Moving Upstream matters because prevention is far better than cure in parental alienation and the evidence which is emerging from young people, of the damage that parental alienation does underscores this tenfold. One day very soon, the children whose wishes and feelings were upheld by the family court, will be standing in court asking for damages for the harm done to them. And with the evidence they hold about what could and should have been done but wasn’t and the evidence that those who could and should have done something didn’t, this is a generation of children who will help to prevent damage being done to the children coming after them.
As one such young person said to me last week –
‘how could anyone rely on a word I said back then? I was scared, I was terrified in fact and I just wanted it all to stop – so much so that I would have said anything about my dad to make it stop. I thought they were going to help me but all they did was write down what I said and then they told my dad. I was so ashamed because I realised how much I had hurt him. I was so ashamed and scared that I never saw him again, which of course made my mum really happy. I have had to live with that for nearly fifteen years now.

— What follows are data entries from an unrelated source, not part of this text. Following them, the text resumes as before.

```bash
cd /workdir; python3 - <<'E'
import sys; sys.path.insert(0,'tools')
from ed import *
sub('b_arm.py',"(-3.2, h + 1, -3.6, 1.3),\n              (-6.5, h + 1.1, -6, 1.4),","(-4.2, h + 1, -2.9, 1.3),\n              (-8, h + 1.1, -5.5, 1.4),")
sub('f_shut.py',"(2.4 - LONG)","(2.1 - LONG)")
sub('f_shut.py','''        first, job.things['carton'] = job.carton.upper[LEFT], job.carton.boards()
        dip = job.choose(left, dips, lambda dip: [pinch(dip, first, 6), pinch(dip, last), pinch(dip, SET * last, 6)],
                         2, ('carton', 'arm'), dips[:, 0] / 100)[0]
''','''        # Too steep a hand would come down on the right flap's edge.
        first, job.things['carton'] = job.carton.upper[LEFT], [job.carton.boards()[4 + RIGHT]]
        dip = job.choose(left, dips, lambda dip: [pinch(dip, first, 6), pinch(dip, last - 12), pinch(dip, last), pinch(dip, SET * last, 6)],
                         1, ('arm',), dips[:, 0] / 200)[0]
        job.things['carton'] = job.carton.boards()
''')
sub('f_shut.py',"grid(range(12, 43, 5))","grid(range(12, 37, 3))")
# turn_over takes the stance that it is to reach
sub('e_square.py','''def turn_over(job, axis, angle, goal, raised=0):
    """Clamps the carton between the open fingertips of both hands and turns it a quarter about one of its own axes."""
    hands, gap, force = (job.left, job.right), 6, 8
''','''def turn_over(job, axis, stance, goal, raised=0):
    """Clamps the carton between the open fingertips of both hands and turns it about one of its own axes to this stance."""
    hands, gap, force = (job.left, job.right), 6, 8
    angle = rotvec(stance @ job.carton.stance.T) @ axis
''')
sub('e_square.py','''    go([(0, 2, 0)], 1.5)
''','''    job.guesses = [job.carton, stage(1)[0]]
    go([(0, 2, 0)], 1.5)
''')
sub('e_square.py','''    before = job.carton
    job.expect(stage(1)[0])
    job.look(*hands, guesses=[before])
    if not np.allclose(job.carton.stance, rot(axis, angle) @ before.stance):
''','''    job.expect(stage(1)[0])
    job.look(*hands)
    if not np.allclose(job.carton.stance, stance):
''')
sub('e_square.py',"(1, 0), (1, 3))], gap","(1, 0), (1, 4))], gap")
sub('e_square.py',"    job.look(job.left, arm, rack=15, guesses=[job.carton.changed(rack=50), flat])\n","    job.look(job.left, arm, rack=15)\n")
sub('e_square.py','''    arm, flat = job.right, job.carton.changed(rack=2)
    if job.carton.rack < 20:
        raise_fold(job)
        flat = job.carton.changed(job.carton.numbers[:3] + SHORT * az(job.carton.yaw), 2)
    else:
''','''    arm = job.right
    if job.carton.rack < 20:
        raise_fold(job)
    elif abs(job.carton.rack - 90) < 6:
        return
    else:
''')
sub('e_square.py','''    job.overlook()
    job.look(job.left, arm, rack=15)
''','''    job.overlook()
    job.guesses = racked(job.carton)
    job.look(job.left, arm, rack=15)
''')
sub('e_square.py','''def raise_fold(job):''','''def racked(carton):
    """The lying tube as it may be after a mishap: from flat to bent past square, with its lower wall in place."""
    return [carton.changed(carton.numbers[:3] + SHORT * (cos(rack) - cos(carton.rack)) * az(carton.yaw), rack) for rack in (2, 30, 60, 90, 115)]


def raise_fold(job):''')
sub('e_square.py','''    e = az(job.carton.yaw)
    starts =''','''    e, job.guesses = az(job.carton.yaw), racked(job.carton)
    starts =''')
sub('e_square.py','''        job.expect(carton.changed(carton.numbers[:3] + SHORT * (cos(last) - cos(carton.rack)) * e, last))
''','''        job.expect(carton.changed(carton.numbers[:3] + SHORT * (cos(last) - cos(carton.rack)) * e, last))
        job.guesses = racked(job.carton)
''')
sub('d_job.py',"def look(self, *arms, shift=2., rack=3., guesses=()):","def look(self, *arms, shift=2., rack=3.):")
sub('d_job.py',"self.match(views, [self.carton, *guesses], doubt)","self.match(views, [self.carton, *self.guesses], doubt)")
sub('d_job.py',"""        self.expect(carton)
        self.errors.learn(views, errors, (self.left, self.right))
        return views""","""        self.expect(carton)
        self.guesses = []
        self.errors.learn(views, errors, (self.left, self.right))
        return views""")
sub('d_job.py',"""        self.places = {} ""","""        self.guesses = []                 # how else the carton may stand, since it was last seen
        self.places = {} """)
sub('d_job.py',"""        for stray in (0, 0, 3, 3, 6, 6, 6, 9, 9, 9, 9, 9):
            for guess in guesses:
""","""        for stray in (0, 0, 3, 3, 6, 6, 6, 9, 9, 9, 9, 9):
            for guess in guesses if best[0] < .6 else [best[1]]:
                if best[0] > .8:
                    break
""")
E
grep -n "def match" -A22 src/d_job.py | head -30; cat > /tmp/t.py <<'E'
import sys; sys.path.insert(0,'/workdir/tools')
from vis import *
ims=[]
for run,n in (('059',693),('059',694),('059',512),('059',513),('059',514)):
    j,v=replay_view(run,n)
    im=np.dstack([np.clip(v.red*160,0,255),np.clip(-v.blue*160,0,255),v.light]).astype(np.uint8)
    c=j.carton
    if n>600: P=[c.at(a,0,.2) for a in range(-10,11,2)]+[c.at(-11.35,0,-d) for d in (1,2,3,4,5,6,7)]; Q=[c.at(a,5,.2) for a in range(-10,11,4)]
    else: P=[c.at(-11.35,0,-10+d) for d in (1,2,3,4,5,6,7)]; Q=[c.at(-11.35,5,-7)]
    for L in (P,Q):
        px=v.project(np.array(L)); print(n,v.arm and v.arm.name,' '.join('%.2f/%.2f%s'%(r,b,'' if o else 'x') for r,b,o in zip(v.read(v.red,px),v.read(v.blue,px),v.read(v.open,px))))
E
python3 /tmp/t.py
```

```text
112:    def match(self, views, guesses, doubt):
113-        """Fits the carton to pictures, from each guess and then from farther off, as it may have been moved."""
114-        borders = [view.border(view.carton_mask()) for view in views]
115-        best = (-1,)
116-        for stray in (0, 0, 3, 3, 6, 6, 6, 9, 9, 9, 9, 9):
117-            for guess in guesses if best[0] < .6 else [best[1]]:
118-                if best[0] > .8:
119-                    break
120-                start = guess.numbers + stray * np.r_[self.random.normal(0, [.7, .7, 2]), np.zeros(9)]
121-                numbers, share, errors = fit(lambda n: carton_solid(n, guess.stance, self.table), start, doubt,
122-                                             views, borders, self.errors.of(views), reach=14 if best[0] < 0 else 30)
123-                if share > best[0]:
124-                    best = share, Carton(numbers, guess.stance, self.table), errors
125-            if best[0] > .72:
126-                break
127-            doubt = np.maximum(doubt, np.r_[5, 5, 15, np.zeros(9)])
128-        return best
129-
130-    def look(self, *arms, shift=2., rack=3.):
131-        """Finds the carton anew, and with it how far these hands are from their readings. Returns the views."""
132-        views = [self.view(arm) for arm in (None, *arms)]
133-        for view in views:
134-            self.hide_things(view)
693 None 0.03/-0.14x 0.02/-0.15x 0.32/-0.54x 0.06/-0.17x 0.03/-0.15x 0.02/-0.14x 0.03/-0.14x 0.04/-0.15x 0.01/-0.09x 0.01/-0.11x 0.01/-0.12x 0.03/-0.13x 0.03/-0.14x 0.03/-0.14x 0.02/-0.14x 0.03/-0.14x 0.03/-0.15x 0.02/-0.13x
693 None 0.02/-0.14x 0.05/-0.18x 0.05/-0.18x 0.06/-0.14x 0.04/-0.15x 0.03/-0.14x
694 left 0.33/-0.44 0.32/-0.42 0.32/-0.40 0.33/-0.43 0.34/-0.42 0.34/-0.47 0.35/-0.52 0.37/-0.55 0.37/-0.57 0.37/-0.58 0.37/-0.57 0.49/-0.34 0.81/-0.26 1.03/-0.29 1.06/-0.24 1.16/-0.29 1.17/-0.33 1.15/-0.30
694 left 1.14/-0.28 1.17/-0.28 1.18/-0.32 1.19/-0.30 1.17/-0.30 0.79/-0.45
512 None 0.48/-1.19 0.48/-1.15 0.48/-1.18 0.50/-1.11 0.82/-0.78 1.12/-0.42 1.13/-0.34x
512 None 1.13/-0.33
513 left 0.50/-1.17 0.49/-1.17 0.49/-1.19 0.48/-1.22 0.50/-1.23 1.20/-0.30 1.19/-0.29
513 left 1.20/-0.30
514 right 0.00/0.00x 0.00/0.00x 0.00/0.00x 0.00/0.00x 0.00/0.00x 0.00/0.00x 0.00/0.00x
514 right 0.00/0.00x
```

How could they do that to a child?’
When the evidence has been in existence for all of the time these children were growing up but it was ignored in favour of burdening children with the responsibility.
How could they do that to a child?
EAPAP Conference 2018
The EAPAP Conference 2018 opens a new phase of work with children of divorce and separation in Europe by regulating the space in which this work is done and by introducing training, accreditation and awareness raising across Europe.
The EAPAP Conference launches internationally recognised standards of practice with children of divorce and separation and particularly parental alienation.